Great question! You're not the only one who doubted that Lorre didn't know any English during The Man Who Knew Too Much. While he wasn't completely fluent, I suspect he knew just enough to get by, and like you said he probably didn't want Hitch thinking that he couldn't perform the role. But he had nothing to worry about--associate producer Ivor Montagu was thoroughly impressed by his work in M and was eager to give him the role of criminal mastermind, regardless of fluency. There are accounts of Peter learning English prior to filming (all quotes from Lorre's biography The Lost One):
“At that time Peter’s English wasn’t exactly great,” confirmed screenwriter Charles Bennett. “Hitch had recently employed a young female Oxford graduate named Joan Harrison. . . with high honors in French. With language difficulties existing, and since Peter was known to be a French linguist, Hitch asked Joan to discuss the next scene or such with Peter in French.

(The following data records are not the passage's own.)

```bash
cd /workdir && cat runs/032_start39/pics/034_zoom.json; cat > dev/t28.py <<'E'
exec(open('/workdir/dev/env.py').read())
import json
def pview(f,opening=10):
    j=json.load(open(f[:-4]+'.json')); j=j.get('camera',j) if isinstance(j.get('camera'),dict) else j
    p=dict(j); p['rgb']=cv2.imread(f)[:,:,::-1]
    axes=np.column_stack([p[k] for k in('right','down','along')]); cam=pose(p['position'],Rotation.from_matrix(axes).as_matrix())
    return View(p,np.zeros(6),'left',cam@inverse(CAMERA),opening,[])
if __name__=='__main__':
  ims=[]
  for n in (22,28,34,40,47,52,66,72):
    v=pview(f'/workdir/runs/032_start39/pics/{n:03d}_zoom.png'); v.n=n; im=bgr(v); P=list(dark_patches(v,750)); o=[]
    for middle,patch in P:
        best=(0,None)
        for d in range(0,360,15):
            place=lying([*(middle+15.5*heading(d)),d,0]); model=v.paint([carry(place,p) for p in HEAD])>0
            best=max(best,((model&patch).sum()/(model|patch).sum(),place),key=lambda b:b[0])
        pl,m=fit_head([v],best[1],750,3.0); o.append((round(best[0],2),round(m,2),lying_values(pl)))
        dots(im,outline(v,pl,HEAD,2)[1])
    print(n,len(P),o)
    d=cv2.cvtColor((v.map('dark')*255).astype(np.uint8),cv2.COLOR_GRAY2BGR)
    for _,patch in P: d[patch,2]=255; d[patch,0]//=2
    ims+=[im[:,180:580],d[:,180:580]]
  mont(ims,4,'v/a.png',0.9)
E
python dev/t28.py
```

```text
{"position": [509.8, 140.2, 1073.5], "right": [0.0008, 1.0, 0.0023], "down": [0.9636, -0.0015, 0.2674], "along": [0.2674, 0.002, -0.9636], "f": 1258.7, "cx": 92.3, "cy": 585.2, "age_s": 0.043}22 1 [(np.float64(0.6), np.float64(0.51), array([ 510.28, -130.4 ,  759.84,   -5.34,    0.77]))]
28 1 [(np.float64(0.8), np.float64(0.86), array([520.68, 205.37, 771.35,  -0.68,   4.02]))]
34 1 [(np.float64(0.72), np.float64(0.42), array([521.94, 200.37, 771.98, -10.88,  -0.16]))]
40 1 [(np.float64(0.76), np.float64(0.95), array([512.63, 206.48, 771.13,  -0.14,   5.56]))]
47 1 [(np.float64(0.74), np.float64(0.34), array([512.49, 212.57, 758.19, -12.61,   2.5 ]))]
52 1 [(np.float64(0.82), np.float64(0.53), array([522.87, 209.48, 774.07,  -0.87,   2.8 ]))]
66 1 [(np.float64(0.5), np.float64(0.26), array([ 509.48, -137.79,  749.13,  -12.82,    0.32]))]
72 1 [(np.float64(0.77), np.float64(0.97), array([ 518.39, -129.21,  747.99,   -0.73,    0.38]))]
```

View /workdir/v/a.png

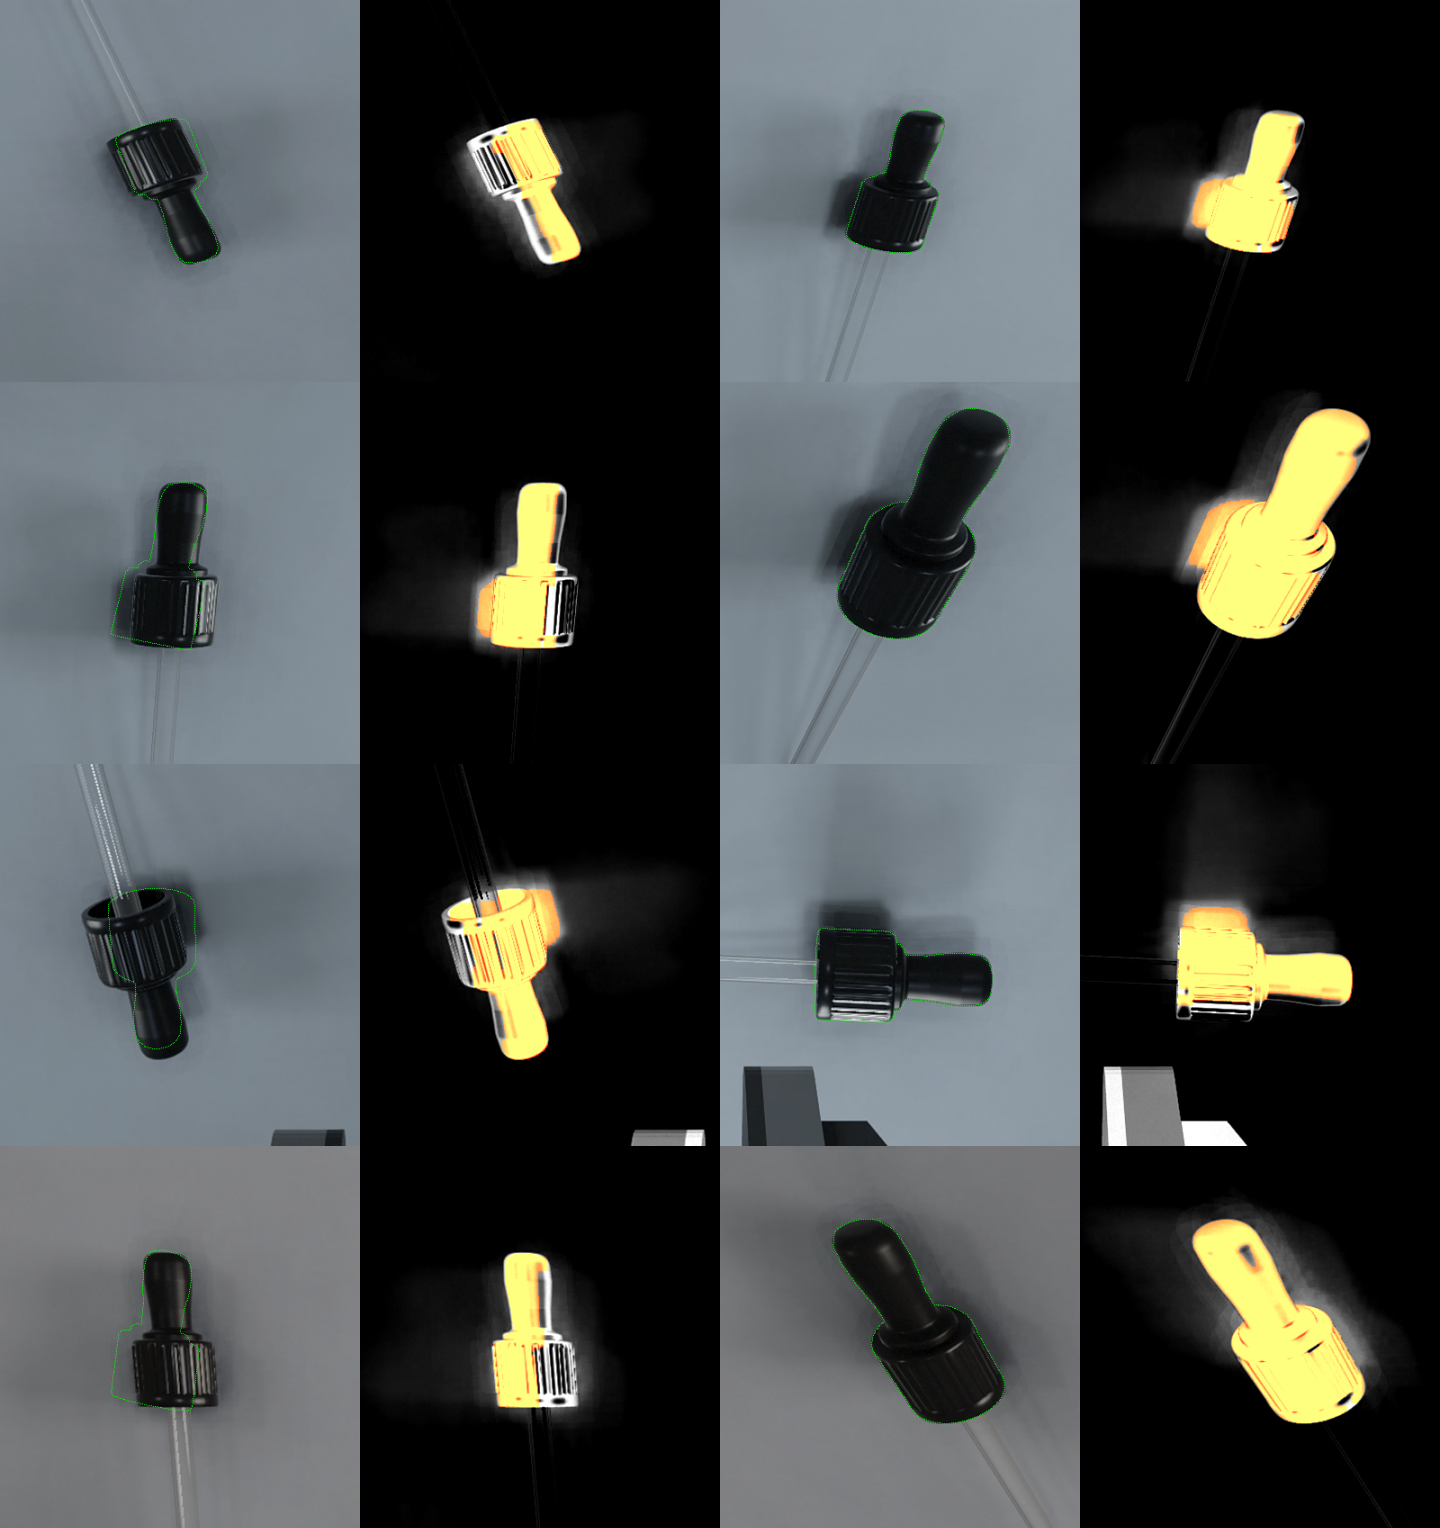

Peter listened bewilderedly for a while, then said in his halting if hopeful grasp of the English tongue, ‘Please—please, speak English.’” Lorre claimed that he learned English in two to three months with the aid of a tutor. At night he sat up with a cup of black coffee and mentally translated his dialogue into German in order to firmly fix its meaning and inflection. After getting a handle on his characterization, he returned to his English lines, rehearsing and memorizing them word by word. However he managed it, by the time filming began on May 29, Lorre had more than a working knowledge of English. His acting is far too subtle and well-shaded to be dismissed as mere parroting.
He put a lot of work into the role and it shows!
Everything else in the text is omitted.